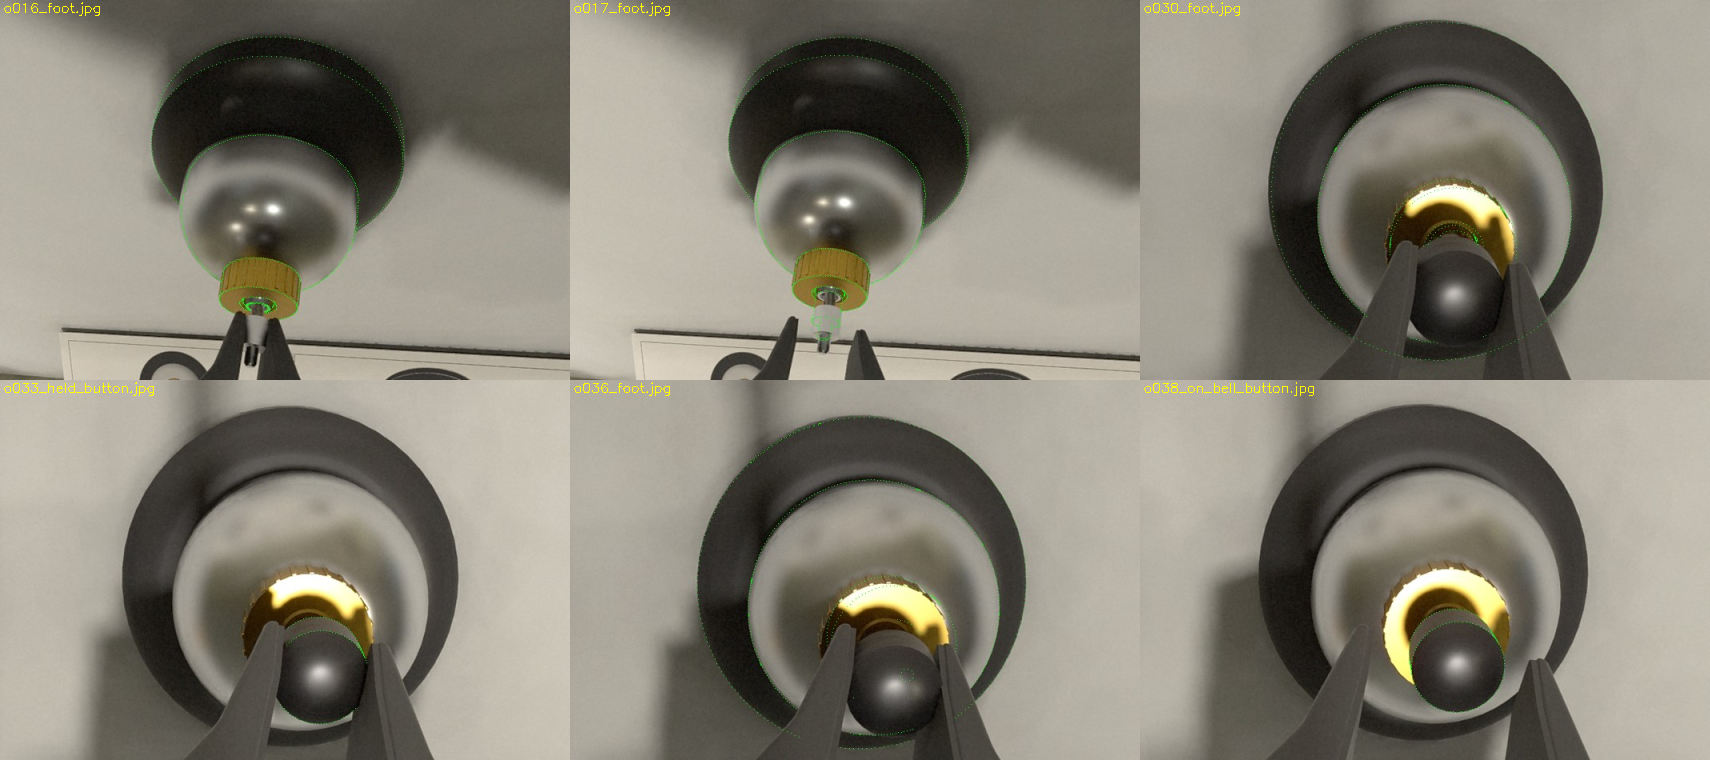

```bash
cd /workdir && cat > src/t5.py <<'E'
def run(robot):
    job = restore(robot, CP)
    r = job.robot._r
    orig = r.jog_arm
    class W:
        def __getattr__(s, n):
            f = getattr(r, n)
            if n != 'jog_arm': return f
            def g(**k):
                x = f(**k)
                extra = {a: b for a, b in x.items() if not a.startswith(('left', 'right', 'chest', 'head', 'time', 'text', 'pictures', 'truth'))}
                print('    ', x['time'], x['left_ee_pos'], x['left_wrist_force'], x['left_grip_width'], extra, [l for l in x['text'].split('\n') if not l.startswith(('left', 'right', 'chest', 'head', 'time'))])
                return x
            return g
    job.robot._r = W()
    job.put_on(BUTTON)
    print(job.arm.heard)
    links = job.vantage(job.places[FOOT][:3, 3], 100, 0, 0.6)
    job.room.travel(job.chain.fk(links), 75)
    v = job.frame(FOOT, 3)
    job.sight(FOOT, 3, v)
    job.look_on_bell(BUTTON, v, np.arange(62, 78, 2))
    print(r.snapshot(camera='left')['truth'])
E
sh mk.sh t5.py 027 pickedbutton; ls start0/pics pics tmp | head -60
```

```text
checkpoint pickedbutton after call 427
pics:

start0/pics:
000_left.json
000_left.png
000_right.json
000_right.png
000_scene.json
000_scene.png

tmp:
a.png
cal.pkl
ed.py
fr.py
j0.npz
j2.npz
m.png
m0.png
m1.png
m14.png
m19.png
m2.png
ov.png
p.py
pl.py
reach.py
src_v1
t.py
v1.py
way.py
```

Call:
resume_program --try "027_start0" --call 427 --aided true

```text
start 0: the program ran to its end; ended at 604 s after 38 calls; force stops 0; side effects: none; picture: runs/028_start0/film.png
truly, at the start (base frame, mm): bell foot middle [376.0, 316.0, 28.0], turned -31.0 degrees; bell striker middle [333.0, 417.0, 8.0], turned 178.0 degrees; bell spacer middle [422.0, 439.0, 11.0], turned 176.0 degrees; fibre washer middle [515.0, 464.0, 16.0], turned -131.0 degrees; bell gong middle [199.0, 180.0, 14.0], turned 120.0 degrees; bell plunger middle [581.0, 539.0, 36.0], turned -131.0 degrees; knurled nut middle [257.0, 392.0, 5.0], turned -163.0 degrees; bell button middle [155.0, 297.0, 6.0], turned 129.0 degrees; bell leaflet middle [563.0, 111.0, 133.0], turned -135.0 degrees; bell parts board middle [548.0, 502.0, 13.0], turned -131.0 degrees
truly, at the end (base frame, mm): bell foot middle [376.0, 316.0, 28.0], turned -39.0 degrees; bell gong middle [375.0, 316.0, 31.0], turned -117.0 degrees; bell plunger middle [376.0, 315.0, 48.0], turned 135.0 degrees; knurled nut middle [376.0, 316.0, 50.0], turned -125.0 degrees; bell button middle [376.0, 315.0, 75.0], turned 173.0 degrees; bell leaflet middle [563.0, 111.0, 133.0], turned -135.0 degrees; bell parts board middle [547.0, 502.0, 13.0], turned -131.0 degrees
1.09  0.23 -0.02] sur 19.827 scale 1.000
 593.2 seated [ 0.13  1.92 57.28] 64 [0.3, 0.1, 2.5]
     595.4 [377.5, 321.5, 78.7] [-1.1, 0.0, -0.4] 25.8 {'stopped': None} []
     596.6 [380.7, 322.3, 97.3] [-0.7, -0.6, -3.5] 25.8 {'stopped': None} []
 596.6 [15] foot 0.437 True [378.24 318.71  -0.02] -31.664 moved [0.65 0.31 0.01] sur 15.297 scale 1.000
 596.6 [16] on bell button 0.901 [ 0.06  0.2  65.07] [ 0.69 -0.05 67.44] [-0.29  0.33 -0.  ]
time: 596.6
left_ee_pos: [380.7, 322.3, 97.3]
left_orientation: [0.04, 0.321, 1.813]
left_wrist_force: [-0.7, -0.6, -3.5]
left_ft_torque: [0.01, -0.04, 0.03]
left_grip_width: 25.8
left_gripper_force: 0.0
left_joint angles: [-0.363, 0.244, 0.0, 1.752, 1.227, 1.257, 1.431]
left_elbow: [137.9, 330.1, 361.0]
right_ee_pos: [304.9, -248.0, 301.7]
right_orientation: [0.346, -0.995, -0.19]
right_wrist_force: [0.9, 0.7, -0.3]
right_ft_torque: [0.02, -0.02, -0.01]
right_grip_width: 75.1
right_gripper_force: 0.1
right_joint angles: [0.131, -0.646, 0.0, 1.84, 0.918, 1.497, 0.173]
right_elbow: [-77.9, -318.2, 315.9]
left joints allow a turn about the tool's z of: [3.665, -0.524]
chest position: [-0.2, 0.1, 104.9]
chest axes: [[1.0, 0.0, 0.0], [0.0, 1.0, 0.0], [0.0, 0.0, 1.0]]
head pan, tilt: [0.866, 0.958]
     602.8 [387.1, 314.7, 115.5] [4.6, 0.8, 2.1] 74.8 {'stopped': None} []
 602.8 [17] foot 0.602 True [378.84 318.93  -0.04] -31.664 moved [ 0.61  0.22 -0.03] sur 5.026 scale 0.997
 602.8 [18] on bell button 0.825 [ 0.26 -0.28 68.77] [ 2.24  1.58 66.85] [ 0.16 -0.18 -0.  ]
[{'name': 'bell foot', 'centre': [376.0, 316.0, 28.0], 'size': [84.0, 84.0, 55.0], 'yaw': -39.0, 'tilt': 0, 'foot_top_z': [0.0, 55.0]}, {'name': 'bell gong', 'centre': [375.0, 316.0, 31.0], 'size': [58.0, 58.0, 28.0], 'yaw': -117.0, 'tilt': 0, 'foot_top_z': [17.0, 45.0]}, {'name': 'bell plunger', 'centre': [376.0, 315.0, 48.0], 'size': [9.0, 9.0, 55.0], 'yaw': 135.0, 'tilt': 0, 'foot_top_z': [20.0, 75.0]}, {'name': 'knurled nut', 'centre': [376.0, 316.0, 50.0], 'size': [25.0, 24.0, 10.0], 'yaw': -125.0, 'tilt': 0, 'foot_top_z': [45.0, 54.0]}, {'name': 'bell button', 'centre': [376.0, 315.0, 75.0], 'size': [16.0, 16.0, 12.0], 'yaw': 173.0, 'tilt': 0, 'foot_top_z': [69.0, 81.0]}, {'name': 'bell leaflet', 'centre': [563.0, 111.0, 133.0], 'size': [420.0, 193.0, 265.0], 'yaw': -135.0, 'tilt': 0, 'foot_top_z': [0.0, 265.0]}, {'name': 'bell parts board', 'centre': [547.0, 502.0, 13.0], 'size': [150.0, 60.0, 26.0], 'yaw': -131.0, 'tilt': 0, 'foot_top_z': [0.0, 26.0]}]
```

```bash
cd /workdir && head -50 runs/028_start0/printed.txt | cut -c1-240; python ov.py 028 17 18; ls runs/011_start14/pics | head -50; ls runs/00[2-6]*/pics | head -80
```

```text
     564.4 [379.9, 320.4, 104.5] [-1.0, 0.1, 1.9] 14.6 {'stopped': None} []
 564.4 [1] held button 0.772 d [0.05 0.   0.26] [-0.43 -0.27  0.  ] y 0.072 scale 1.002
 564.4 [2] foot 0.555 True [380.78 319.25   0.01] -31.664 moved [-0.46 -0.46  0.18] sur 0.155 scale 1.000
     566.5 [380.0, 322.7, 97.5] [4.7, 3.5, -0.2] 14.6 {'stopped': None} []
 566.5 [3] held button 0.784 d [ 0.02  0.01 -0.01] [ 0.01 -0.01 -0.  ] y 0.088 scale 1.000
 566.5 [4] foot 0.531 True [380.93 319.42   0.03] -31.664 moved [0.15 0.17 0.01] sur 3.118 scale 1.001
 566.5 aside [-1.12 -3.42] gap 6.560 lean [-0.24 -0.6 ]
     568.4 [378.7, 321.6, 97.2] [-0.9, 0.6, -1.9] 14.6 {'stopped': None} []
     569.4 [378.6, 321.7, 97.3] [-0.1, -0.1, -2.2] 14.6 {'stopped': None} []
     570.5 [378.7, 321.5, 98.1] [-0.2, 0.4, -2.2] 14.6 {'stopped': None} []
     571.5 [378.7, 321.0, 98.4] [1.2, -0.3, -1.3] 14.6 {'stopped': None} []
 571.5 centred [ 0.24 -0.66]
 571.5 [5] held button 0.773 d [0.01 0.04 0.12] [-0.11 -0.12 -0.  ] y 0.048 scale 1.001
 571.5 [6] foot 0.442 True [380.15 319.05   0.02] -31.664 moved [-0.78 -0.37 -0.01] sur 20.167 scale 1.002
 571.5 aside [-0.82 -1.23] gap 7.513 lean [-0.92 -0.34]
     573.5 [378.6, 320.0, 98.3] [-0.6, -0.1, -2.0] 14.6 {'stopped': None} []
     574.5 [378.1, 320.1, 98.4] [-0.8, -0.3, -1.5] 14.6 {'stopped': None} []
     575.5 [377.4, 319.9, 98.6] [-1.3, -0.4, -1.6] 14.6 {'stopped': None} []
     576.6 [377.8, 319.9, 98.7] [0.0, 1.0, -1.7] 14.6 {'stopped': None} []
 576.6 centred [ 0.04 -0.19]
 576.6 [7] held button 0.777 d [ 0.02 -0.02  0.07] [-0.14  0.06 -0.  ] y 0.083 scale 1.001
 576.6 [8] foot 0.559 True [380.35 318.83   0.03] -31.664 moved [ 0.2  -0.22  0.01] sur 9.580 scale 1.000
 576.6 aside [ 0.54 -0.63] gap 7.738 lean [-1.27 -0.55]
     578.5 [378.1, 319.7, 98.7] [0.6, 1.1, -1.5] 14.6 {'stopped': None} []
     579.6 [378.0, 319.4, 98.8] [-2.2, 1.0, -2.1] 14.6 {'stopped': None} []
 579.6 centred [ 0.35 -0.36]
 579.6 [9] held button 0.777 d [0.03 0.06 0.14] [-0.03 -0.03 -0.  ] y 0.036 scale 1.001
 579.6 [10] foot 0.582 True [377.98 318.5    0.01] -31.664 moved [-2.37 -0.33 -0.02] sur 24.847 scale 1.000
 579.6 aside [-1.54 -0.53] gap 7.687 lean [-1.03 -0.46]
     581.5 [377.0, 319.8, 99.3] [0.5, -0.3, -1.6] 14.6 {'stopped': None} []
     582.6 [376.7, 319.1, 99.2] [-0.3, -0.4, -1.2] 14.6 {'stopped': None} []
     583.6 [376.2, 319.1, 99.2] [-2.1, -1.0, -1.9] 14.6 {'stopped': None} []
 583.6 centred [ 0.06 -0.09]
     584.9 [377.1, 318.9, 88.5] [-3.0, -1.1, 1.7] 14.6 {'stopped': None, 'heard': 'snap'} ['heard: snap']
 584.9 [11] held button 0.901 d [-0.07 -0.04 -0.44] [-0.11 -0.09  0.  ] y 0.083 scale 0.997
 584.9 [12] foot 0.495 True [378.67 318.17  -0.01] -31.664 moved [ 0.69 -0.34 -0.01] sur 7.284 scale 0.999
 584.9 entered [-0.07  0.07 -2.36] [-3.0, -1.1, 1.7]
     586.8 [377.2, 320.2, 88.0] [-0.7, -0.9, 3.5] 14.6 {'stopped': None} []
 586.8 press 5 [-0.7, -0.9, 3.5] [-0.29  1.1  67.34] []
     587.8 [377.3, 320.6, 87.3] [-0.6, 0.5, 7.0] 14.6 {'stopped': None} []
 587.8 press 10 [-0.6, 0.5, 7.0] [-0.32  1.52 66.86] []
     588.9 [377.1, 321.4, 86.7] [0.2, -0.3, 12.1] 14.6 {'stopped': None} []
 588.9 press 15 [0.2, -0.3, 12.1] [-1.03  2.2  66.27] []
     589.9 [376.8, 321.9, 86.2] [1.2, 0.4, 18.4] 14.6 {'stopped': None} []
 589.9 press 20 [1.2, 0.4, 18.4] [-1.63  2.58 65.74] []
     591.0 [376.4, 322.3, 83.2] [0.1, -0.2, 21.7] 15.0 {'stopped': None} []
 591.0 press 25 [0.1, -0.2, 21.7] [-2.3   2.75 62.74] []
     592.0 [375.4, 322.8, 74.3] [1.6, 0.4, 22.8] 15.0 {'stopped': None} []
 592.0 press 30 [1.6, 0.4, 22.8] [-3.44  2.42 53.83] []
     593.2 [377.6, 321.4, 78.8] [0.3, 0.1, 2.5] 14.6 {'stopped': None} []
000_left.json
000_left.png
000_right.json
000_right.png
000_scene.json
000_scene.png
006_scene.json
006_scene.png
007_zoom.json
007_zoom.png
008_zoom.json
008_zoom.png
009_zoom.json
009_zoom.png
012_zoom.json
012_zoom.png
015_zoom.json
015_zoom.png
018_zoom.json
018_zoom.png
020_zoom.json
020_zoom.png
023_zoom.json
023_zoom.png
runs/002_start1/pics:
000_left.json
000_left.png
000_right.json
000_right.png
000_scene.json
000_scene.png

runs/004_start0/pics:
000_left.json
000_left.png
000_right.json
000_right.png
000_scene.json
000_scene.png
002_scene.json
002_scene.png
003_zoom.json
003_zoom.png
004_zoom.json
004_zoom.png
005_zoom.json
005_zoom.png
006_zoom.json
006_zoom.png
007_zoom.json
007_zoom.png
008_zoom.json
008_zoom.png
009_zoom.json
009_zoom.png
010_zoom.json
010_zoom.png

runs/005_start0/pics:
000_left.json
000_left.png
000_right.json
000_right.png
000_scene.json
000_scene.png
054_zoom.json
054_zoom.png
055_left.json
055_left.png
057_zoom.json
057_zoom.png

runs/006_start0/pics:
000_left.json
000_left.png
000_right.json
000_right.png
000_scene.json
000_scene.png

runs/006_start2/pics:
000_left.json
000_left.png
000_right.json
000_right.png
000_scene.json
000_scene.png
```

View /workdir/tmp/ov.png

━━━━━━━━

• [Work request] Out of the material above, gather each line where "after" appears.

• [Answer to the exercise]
checkpoint pickedbutton after call 427
start 0: the program ran to its end; ended at 604 s after 38 calls; force stops 0; side effects: none; picture: runs/028_start0/film.png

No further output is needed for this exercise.